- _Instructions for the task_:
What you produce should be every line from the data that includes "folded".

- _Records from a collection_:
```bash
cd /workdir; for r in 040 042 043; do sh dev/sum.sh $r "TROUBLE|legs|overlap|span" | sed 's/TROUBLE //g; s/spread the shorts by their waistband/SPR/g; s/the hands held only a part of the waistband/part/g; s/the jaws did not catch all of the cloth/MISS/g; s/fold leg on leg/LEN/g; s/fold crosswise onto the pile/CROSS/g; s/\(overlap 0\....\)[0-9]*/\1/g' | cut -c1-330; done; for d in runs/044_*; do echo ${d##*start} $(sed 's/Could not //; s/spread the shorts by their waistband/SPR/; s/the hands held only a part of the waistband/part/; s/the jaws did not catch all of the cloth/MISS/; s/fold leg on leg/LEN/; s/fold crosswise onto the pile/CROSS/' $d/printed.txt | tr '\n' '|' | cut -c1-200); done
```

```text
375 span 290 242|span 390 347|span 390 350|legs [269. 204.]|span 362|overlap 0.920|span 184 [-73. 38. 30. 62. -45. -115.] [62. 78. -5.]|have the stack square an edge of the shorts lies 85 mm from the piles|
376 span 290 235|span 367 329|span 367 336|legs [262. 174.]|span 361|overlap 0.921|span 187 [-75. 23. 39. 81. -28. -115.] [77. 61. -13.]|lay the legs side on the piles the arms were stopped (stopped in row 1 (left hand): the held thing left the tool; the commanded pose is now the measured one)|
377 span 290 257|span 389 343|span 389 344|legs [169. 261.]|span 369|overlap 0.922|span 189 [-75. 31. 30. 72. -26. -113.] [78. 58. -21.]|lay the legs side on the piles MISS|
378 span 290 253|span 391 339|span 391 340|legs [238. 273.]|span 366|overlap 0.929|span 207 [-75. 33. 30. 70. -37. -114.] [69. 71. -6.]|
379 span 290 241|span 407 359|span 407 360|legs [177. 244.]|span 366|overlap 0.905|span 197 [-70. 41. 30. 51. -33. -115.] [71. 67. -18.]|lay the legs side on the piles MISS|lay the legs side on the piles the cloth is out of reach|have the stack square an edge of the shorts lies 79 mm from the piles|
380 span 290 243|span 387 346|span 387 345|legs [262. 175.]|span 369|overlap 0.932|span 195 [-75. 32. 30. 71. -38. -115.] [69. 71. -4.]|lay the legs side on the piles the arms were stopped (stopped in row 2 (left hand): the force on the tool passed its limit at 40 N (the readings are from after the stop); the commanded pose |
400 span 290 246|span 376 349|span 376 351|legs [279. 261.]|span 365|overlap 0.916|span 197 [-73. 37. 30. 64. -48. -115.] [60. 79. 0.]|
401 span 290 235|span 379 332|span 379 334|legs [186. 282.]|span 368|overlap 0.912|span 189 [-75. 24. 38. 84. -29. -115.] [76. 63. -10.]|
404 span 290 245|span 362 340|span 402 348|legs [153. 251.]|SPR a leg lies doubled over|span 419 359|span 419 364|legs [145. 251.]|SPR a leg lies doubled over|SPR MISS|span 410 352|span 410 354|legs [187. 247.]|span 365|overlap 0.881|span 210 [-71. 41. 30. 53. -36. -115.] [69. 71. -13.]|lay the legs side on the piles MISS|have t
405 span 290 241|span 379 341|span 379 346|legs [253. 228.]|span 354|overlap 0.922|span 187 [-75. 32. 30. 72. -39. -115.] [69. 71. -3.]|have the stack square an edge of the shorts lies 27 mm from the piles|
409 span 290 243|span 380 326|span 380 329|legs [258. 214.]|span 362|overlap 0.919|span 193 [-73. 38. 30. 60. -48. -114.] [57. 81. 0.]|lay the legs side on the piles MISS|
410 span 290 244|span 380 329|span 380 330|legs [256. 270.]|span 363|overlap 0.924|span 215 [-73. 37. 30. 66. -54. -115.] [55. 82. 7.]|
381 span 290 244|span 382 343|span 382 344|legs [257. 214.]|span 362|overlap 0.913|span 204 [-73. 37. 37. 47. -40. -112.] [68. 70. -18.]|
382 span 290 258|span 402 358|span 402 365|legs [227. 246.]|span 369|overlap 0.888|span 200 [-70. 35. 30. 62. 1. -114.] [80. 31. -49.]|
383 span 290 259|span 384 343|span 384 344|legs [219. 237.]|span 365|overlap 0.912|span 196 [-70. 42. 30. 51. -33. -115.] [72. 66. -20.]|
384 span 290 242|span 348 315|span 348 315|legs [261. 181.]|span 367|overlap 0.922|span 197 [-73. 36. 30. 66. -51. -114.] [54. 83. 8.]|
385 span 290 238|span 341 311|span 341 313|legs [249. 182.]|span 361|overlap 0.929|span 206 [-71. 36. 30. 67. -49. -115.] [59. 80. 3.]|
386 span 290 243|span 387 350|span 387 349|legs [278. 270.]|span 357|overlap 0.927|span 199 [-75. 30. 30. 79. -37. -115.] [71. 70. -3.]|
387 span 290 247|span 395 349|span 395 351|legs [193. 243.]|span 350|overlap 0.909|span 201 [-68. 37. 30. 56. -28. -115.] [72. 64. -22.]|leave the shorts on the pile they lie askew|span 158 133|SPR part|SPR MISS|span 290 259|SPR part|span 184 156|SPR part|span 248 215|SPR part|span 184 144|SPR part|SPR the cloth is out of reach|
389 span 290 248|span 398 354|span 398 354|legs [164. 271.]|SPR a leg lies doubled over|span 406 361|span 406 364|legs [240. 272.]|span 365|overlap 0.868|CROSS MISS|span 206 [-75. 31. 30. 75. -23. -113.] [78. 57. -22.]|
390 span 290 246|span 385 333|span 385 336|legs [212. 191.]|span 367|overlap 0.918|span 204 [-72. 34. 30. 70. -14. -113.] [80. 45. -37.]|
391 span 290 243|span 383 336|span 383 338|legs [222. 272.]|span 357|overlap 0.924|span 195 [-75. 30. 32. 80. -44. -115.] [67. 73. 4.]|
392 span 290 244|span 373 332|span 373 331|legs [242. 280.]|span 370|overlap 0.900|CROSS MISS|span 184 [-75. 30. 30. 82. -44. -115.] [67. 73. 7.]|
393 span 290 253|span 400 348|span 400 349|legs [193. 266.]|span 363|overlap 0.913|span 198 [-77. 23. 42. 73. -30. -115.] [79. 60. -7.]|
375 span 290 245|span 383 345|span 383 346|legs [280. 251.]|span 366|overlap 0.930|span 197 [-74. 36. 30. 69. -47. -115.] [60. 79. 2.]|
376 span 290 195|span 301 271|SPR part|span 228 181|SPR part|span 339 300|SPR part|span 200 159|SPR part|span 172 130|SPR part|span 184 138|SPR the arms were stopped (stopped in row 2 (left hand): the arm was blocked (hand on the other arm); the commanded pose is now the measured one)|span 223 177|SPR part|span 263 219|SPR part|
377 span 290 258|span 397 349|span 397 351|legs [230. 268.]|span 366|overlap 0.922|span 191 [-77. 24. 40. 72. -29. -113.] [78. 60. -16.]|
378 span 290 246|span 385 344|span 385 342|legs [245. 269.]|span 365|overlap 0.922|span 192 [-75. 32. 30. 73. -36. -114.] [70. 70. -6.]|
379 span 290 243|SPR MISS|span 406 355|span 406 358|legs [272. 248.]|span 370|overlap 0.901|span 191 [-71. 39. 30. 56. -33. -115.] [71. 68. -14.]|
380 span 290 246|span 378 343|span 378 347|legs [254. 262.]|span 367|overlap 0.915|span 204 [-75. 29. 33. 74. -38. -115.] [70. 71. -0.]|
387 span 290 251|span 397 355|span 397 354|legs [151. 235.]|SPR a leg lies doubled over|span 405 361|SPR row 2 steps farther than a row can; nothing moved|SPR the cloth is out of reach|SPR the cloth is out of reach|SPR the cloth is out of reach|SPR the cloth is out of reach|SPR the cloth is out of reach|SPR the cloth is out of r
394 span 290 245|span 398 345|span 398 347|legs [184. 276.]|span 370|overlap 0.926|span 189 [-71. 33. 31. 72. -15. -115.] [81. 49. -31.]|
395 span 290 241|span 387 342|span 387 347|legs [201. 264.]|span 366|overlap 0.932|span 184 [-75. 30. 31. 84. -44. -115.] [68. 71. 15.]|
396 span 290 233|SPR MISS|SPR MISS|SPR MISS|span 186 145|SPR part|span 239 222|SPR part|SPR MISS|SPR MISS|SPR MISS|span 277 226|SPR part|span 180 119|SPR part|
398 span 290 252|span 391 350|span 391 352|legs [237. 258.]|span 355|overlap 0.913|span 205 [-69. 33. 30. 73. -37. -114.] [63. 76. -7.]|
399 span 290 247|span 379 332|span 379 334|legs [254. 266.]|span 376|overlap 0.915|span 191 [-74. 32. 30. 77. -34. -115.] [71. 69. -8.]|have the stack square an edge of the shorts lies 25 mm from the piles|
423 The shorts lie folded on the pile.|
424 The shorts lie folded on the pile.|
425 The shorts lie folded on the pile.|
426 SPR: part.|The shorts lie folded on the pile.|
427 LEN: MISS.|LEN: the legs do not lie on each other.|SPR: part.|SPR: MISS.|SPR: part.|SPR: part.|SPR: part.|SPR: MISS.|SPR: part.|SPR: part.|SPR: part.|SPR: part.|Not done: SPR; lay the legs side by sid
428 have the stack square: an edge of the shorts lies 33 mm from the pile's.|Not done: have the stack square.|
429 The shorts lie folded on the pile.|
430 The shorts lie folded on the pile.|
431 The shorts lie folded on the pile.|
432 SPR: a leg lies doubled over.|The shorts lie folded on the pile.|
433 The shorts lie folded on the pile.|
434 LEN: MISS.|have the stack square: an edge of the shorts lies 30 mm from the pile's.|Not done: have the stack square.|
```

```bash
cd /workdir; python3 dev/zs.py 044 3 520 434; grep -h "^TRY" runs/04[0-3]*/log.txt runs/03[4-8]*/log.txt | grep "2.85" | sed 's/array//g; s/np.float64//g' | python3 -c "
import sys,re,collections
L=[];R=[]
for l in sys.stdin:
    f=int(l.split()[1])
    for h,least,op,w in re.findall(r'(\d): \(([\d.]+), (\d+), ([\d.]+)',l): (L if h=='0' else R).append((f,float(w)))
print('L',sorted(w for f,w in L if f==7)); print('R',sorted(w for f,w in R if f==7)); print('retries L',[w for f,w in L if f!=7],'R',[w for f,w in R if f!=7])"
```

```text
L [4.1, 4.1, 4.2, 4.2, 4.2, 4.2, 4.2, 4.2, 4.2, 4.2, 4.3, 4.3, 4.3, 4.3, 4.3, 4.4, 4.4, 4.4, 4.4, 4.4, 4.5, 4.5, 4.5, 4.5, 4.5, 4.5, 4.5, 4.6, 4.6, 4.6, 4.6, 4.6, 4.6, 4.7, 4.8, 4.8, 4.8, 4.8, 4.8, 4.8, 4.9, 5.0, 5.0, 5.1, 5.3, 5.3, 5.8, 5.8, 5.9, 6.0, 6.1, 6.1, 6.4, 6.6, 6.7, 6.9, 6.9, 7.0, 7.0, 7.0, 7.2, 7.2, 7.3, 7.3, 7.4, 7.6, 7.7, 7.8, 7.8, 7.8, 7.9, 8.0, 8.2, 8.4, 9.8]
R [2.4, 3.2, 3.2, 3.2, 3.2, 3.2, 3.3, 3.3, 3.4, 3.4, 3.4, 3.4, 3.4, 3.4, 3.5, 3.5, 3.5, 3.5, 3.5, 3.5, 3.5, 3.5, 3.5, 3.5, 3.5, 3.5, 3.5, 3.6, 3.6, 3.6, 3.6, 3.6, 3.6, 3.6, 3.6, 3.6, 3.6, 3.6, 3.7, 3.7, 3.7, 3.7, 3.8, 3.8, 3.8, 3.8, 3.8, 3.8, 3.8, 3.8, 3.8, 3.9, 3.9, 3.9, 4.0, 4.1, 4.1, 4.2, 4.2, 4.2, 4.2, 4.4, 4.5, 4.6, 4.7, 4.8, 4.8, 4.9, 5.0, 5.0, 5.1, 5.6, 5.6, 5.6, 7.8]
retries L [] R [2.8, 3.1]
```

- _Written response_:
423 The shorts lie folded on the pile.|
424 The shorts lie folded on the pile.|
425 The shorts lie folded on the pile.|
426 SPR: part.|The shorts lie folded on the pile.|
429 The shorts lie folded on the pile.|
430 The shorts lie folded on the pile.|
431 The shorts lie folded on the pile.|
432 SPR: a leg lies doubled over.|The shorts lie folded on the pile.|
433 The shorts lie folded on the pile.|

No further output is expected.